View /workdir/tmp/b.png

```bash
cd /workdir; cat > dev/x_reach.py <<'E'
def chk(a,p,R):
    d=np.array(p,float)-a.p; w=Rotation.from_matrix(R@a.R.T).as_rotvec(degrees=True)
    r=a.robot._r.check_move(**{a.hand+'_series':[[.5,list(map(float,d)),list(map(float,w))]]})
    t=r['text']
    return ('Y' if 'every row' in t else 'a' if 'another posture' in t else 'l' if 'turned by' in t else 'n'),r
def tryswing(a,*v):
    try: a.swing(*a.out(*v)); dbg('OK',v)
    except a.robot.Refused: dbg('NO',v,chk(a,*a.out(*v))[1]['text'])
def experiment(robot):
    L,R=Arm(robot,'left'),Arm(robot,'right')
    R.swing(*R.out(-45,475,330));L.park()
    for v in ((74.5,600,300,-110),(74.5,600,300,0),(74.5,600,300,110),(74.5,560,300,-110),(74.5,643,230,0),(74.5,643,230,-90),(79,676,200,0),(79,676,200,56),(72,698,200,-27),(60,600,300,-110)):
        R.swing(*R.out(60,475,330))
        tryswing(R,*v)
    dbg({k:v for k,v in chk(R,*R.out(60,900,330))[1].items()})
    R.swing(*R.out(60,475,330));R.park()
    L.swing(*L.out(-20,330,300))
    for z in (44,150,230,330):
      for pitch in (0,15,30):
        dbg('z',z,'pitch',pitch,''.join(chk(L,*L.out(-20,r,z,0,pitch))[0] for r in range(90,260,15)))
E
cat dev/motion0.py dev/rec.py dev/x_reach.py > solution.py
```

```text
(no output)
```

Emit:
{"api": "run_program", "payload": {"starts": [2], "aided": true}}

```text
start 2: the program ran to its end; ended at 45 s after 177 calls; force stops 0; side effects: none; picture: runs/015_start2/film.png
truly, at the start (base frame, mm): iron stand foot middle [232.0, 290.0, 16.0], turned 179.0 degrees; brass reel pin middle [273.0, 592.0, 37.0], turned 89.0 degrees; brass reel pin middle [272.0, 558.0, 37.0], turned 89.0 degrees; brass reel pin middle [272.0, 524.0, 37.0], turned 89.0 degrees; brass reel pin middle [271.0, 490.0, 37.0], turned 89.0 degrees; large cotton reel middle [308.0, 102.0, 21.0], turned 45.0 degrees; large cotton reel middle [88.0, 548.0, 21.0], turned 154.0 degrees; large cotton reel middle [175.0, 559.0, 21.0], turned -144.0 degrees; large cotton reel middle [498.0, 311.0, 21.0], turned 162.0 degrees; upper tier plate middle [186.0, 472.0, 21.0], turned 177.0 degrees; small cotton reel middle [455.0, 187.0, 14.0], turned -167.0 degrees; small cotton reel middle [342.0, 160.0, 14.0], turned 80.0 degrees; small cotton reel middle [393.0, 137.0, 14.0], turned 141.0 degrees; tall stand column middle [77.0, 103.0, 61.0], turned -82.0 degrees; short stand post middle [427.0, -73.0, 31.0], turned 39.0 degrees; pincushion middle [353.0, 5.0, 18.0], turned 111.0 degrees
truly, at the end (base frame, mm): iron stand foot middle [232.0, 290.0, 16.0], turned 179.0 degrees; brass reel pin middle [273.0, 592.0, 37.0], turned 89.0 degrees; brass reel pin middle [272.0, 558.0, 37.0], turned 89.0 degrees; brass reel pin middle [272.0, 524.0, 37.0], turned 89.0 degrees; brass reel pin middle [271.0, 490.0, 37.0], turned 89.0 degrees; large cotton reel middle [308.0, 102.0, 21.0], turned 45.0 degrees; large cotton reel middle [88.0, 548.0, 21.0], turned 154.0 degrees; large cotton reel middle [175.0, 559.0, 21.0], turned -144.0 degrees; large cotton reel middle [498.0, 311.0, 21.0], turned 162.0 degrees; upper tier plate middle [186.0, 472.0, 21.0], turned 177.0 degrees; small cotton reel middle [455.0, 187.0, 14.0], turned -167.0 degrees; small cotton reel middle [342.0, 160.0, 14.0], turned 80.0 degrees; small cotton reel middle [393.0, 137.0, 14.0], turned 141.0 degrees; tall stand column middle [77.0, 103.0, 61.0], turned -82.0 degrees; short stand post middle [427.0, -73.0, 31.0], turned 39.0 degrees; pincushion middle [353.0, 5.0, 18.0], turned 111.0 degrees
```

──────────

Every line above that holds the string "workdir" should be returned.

View /workdir/tmp/b.png
cd /workdir; cat > dev/x_reach.py <<'E'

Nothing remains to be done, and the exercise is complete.